Une tentative de régularisation refusée
La Ville de Paris a signalé l’irrégularité au Dr Onger il y a environ deux ans. Une première demande de régularisation, déposée avec un avocat, a été rejetée. Les médecins prévoient désormais de présenter un nouveau dossier.
Mais entre-temps, la municipalité les a assignés devant la justice. L’audience, annoncée pour le 17 août, pourrait conduire au paiement d’une amende pouvant atteindre 100 000 euros ainsi qu’au départ des praticiens, selon Le Parisien.
La Dr Clavier dénonce une application disproportionnée de la réglementation. « On accueille 5 000 patients par an et on doit faire face à une application rigide des règles d’urbanisme », affirme-t-elle, regrettant une « administration aveugle ».
D’autant que le cabinet assure une activité de cardiopédiatrie, une surspécialité peu représentée, et que les deux confrères exercent en secteur 1 et en secteur 2-Optam.
Soutien des élus et de l’URPS
Jean-Pierre Plagnard, adjoint au logement de la mairie du IXe arrondissement, a pris la défense des praticiens. « On doit faire la chasse aux meublés de tourisme, d’accord. Mais il me semblait qu’il y en avait 60 000 à régulariser.
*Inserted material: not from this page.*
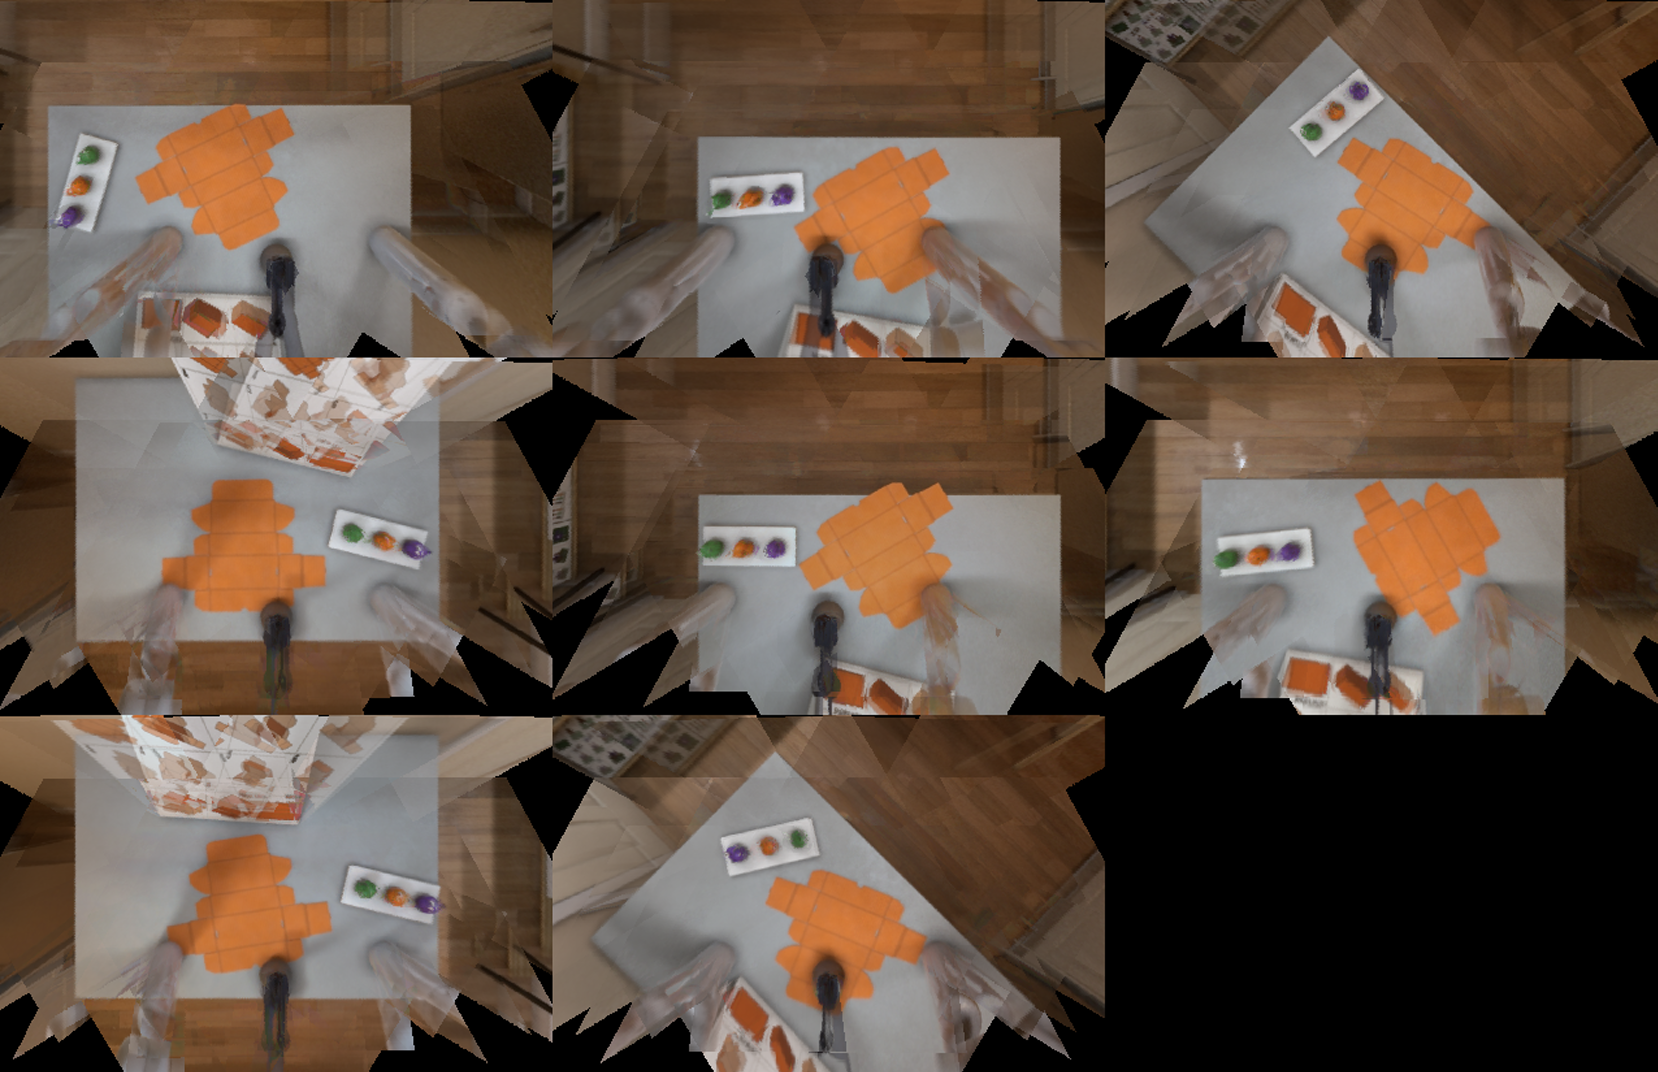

Je ne comprends pas que le cas du cabinet des Drs Onger et Clavier soit prioritaire », a-t-il déclaré au quotidien.
Selon l’élu, le contrôle aurait été déclenché par le signalement d’un voisin se plaignant du passage des patients dans l’immeuble.
L’Union régionale des professionnels de santé (URPS) Médecins libéraux d’Ile-de-France est également intervenue, demandant, dans une adressée au maire de Paris Emmanuel Grégoire, à renoncer à la procédure et de rechercher une issue à l’amiable.
Sollicitée par le journal, la Ville rappelle que la réglementation « s’applique à toutes les situations concernées ». Lorsqu’un logement est durablement transformé en local professionnel, une autorisation de changement d’usage est obligatoire, souligne-t-elle, ajoutant que ses services ne peuvent pas « déroger aux règles au cas par cas ».
Les médecins ont parallèlement lancé une pétition en ligne pour obtenir le maintien de leur activité dans les locaux.